Gerade kochen die Diskussionen hoch. Nach Sven Regener haben sich nun auch noch 51 Tatort-Autoren und der CCC gemeldet. Eine generell schöne Übersicht gibt es in der Linksammlung Urheberrecht. Und jetzt komm ich auch noch:

Die Tatort-Autoren haben eigentlich das Grundproblem schon schön von uns abgeschrieben, das ich jetzt noch mal selber in eigenen Worten formuliere: “Die Nutzer wollen die Kultur möglichst einfach und kostengünstig nutzen, während die Künstler von Ihren Werken leben wollen.” Beides müssen wir berücksichtigen und abwägen.

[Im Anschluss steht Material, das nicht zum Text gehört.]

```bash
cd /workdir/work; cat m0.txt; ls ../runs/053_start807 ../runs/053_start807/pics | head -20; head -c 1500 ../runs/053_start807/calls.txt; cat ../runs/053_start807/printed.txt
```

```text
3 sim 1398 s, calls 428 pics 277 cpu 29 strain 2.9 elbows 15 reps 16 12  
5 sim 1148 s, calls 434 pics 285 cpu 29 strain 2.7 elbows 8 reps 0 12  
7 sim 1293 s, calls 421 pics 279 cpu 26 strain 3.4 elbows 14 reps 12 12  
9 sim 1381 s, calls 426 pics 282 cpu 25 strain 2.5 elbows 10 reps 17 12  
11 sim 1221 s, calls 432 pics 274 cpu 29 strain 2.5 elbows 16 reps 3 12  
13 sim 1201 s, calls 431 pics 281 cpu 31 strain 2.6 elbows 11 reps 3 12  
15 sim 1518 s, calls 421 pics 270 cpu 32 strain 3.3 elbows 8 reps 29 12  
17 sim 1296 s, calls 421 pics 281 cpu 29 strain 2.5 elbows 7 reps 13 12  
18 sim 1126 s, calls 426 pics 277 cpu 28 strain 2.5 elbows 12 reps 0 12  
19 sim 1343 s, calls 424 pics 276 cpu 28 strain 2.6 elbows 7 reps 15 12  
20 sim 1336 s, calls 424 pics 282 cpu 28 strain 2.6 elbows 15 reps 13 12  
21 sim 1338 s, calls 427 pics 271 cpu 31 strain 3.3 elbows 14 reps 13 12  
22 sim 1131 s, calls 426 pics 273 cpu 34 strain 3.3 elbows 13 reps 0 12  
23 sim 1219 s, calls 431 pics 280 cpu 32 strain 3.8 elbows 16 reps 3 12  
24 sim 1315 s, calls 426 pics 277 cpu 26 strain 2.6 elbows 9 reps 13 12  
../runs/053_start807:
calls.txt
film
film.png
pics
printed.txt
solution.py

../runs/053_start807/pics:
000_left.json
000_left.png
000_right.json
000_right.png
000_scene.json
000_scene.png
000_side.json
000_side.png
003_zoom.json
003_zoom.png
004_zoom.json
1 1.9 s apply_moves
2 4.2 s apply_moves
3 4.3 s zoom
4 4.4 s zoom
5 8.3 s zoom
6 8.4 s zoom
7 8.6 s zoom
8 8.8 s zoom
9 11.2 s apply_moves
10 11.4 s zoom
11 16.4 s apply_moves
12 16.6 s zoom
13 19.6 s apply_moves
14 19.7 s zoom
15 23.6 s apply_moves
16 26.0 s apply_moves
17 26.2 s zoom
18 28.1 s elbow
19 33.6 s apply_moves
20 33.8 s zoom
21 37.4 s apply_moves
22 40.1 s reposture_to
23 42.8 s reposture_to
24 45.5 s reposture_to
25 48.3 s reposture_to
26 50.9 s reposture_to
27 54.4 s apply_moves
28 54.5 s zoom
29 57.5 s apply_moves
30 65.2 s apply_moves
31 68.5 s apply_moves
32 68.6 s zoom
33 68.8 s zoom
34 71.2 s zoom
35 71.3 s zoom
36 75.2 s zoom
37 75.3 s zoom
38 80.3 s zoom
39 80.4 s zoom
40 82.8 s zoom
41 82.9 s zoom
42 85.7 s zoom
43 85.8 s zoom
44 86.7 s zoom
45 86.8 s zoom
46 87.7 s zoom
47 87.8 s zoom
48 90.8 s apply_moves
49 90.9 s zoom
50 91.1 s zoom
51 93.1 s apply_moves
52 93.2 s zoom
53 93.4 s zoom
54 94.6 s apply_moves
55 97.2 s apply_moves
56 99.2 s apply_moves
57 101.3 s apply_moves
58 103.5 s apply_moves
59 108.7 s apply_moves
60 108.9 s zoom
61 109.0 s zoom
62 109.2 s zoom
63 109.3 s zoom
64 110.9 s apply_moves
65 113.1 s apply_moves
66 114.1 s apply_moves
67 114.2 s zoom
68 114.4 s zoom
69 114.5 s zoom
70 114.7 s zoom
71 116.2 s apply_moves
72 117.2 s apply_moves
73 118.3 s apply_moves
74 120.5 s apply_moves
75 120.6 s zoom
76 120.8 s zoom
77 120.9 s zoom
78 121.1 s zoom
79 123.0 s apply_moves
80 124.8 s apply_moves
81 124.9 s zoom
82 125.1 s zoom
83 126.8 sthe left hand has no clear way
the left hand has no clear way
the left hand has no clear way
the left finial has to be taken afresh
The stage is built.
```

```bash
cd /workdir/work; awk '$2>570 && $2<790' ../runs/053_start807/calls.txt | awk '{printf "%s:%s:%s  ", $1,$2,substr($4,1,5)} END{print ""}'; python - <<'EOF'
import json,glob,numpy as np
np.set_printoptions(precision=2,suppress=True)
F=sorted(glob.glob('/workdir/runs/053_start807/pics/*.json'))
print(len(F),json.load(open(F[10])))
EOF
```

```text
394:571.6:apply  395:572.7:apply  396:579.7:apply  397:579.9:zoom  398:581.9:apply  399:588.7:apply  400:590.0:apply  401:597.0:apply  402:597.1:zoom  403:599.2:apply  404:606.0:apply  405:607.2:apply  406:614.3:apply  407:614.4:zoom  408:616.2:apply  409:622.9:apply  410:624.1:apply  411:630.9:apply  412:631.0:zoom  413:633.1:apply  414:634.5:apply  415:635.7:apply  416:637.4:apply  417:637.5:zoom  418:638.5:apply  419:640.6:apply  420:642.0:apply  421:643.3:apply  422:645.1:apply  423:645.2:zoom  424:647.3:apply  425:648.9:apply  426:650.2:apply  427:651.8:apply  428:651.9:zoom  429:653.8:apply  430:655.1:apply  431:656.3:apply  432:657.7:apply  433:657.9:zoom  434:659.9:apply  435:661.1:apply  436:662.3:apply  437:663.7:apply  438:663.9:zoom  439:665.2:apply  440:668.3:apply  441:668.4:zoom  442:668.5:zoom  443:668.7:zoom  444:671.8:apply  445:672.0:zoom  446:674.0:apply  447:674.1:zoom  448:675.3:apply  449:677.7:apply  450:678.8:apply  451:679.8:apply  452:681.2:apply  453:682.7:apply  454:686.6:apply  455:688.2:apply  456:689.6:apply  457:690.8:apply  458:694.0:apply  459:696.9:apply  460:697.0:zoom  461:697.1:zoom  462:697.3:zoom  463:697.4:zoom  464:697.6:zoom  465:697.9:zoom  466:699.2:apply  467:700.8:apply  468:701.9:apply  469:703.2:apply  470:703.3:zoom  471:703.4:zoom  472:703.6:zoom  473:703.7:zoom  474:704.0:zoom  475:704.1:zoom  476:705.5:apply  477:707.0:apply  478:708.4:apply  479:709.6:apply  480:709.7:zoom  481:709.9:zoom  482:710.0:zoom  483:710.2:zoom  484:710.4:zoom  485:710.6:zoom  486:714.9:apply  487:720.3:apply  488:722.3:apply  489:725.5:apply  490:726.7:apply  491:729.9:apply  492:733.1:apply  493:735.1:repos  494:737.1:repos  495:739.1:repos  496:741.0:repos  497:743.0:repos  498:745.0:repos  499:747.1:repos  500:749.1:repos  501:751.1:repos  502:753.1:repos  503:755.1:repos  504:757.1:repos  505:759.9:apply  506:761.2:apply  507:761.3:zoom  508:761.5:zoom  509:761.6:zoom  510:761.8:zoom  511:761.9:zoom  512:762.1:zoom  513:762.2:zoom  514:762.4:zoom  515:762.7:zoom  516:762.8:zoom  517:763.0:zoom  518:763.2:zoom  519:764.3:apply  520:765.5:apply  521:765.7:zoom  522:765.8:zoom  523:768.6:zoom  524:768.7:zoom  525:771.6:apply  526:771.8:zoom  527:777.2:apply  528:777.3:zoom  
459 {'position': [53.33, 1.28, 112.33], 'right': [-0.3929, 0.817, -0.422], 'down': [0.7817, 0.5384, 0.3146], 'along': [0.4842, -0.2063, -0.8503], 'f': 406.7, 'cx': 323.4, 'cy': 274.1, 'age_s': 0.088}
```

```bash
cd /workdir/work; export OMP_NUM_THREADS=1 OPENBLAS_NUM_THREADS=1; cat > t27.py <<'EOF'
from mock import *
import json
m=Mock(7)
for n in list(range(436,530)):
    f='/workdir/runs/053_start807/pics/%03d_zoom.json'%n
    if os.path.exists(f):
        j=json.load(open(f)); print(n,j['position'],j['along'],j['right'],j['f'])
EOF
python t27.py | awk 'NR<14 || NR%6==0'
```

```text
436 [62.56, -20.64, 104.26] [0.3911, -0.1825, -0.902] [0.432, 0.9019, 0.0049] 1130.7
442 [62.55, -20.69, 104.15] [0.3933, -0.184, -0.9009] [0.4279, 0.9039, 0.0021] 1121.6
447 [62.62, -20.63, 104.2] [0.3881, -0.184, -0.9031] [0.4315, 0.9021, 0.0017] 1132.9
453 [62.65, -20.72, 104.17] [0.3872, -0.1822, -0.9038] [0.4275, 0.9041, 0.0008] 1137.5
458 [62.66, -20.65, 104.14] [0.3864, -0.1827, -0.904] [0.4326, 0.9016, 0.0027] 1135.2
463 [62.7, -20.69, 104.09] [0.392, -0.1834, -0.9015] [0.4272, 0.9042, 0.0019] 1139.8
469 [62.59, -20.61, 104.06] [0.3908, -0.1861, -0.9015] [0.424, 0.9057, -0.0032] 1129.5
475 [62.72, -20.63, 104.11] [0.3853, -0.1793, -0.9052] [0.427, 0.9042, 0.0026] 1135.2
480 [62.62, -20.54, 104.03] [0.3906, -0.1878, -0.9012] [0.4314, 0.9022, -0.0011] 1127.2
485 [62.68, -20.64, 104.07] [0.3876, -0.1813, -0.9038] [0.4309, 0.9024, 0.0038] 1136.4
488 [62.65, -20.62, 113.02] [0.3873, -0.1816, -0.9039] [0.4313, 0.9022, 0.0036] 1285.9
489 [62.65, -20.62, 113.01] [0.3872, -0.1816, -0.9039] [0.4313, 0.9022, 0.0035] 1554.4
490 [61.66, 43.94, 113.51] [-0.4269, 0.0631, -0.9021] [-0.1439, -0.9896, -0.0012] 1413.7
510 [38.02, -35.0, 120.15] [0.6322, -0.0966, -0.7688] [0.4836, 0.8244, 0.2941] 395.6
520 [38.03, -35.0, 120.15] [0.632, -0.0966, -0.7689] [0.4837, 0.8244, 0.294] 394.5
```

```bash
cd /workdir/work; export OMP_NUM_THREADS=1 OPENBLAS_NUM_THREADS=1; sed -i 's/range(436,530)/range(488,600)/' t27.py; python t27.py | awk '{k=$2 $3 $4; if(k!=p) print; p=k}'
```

Wir leben zur Zeit in einer Situation, in der digitale Kultur technisch sehr einfach kopiert werden kann. Es ist nicht nur theoretisch einigen Hackern möglich, sondern eben auch der großen Mehrheit der Leute, die im Internet aktiv sind. “Link rechts-klicken – speichern unter – Musikordner auswählen – fertig” kann man einem heutigen Jugendlichen ganz einfach beibringen. Noch einfacher geht es auf Video-Plattformen, “Bandname eingeben, play drücken”. Das ist einfach mal die Realität. Vor 15 Jahren waren es noch die CDs, die heimlich auf dem Schulhof ausgetauscht und dann zu Hause kopiert wurden, z.T. schon mit 10 Stunden Musik im MP3-Format. In der Uni gab es dann Gerüchte von Servern in den Wohnheimen, auf die jeder Musik hochladen und insbesondere auch von dort runterladen konnte. Heute ist das im “offenen” Internet möglich.

Wir haben jetzt, vor diese Realität gestellt, quasi 2 Möglichkeiten.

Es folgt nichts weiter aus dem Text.